Para materializar esta idea, FIAT confió el diseño de la carrocería a Pininfarina. Esta colaboración no era nueva, pero en el caso del 1500 Cabriolet dio lugar a un vehículo especialmente equilibrado entre deportividad y elegancia. El modelo fue presentado oficialmente en ese mismo 1963 y se mantuvo en producción hasta 1966, cuando fue reemplazado por el FIAT 124 Sport Spider y por el 124 Sport Coupé.

DISEÑO
El diseño del FIAT 1500 Cabriolet es uno de sus aspectos más destacados. En el exterior, presentaba líneas limpias y proporcionadas, con una silueta baja y estilizada que transmite ligereza y dinamismo. El frontal es sobrio pero elegante, con faros redondos y una parrilla cromada que refuerza su carácter distinguido. La ausencia de un pilar central y su capota de lona plegable acentúan la sensación de libertad que define a los descapotables clásicos.

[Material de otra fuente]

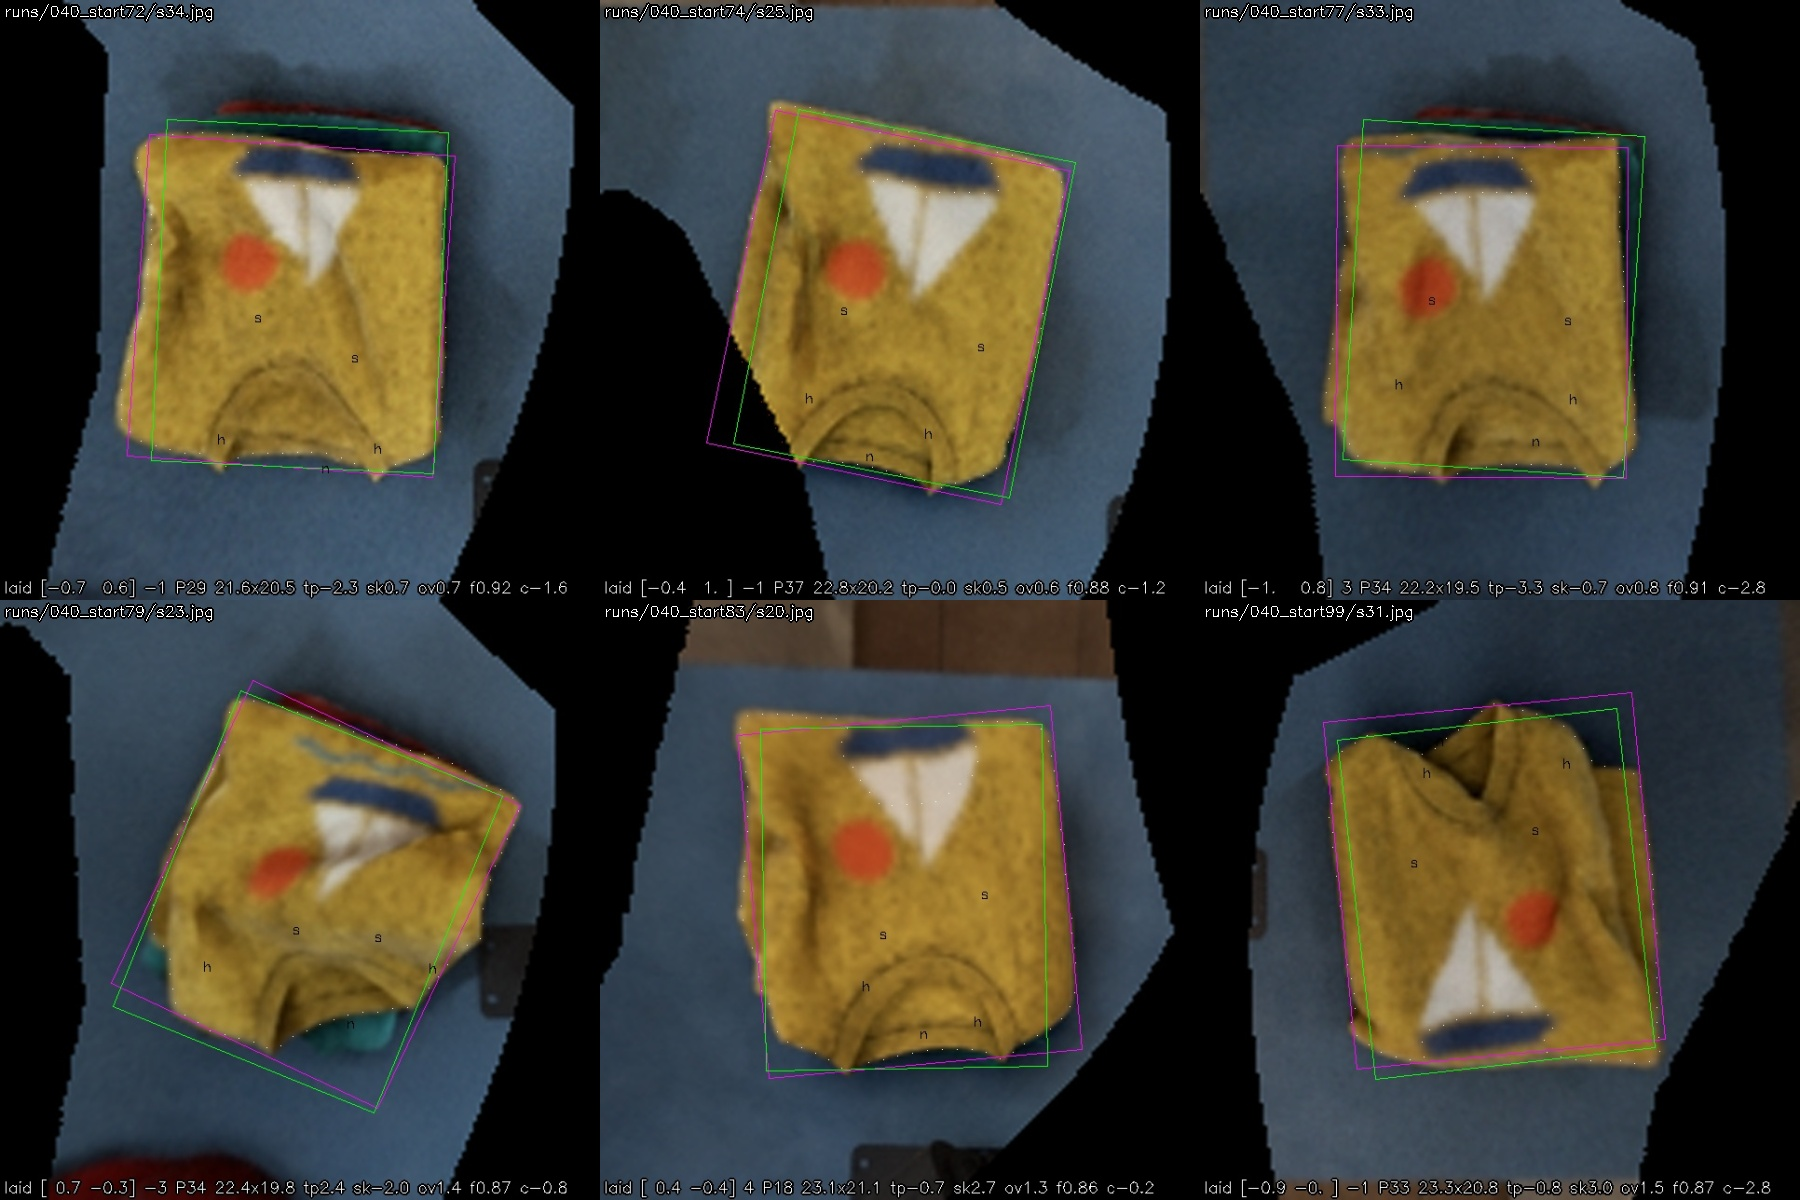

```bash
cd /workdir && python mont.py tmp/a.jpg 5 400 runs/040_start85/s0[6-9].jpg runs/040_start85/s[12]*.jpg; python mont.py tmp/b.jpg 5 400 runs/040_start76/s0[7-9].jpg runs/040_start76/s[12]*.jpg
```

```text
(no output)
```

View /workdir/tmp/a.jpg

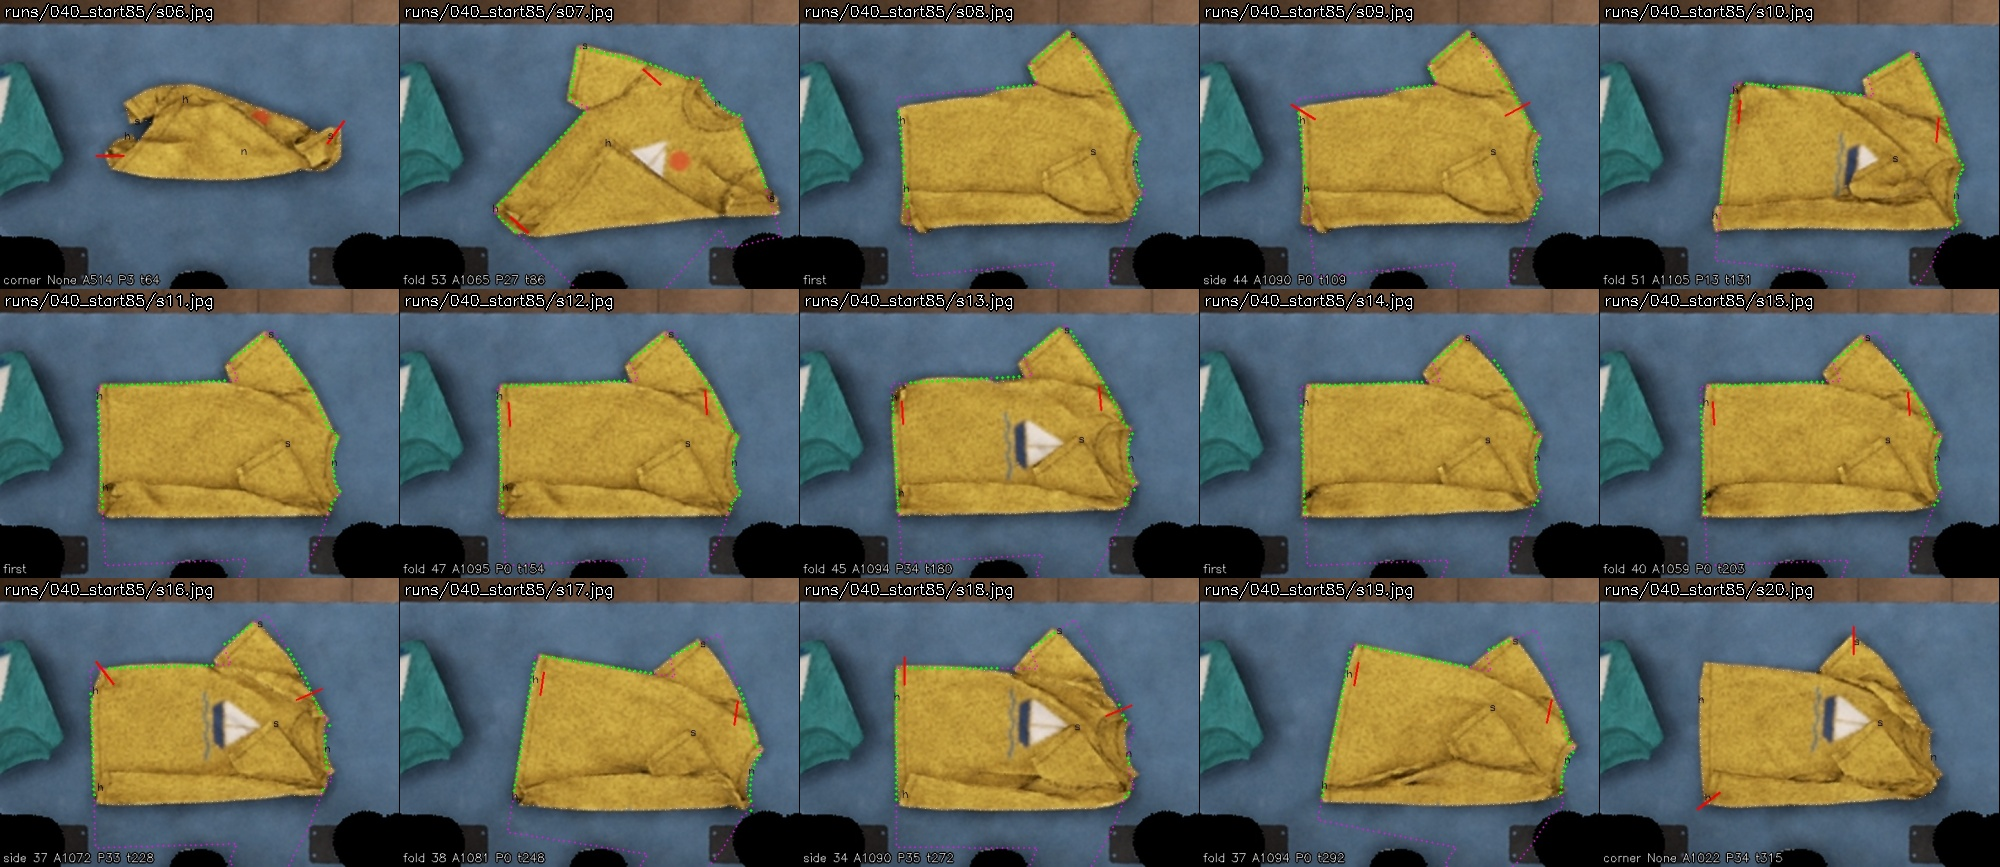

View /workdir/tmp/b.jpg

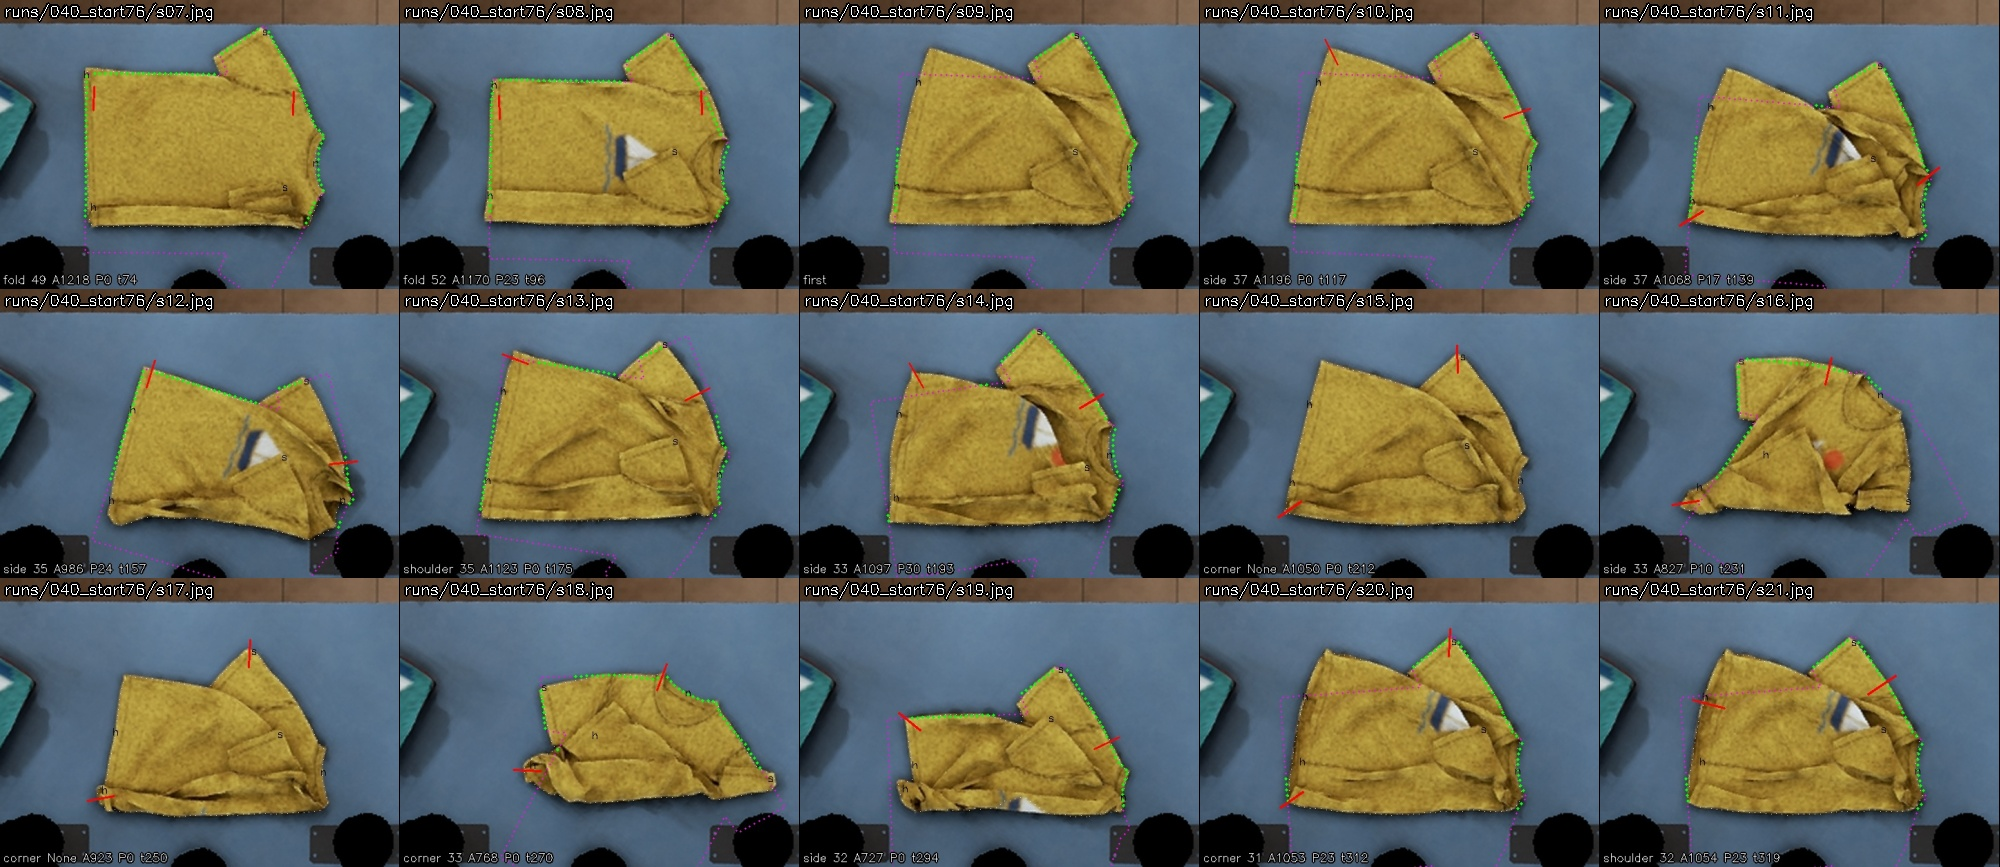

Los detalles cromados, muy habituales en la época, están presentes en elementos como los parachoques, marcos de los faros y molduras laterales, aportando un toque de lujo sin resultar excesivo. La zaga es sencilla y armoniosa, con pilotos traseros de diseño discreto y un conjunto visual muy equilibrado.
En cuanto al interior, el FIAT 1500 Cabriolet ofrecía un ambiente cómodo y refinado. El salpicadero combinaba funcionalidad y estética, con relojes circulares bien visibles y mandos dispuestos de forma intuitiva. Los asientos, tapizados en materiales de calidad para la época, estaban pensados para viajes relajados más que para una conducción puramente deportiva.

ESPECIFICACIONES TÉCNICAS
Desde el punto de vista técnico, el FIAT 1500 Cabriolet estaba bien equipado para su tiempo. Montaba un motor delantero de cuatro cilindros en línea con una cilindrada de 1.481 cc (1,5 Litros), que era capaz de desarrollar una potencia máxima de unos 73 CV. Este motor permitía una conducción suave y progresiva, ideal tanto para ciudad como para carretera.

La transmisión era manual de cuatro velocidades, con tracción trasera (MDTT), una configuración clásica que garantizaba buenas sensaciones al volante. Alcanzaba una velocidad máxima cercana a los 160 km/h, una cifra notable para un descapotable de su categoría en los años sesenta. En cuanto a la suspensión, estaba diseñada para priorizar el confort, absorbiendo bien las irregularidades del terreno. El sistema de frenos era mixto: combinaba discos delanteros con tambores traseros, lo que representaba un avance importante en términos de seguridad. Sus dimensiones eran de 4.085 mm de longitud, por 1.524 m de ancho, por 1.290 mm de alto, unos 10 mm más bajo que la versión coupé del 1500. Su distancia entre ejes era de 2.340 mm y su peso oscilaba entre los 900 y 1089 kg.

El FIAT 1500 Cabriolet es mucho más que un automóvil clásico: es un reflejo de una época que estuvo marcada por el entusiasmo, la elegancia y el deseo de disfrutar de la vida. A medio camino entre el lujo accesible y la deportividad moderada, este descapotable supo conquistar a un público que buscaba estilo sin renunciar a la comodidad.
Su cuidado diseño, bajo el sello de Pininfarina, así como unas especificaciones técnicas avanzadas para su tiempo, han convertido a este modelo en una pieza especialmente valorada hoy en día por los coleccionistas y amantes del motor clásico. No en vano ha participado en uno de nuestros concursos de elegancia en el que se ha convertido en uno de los premiados.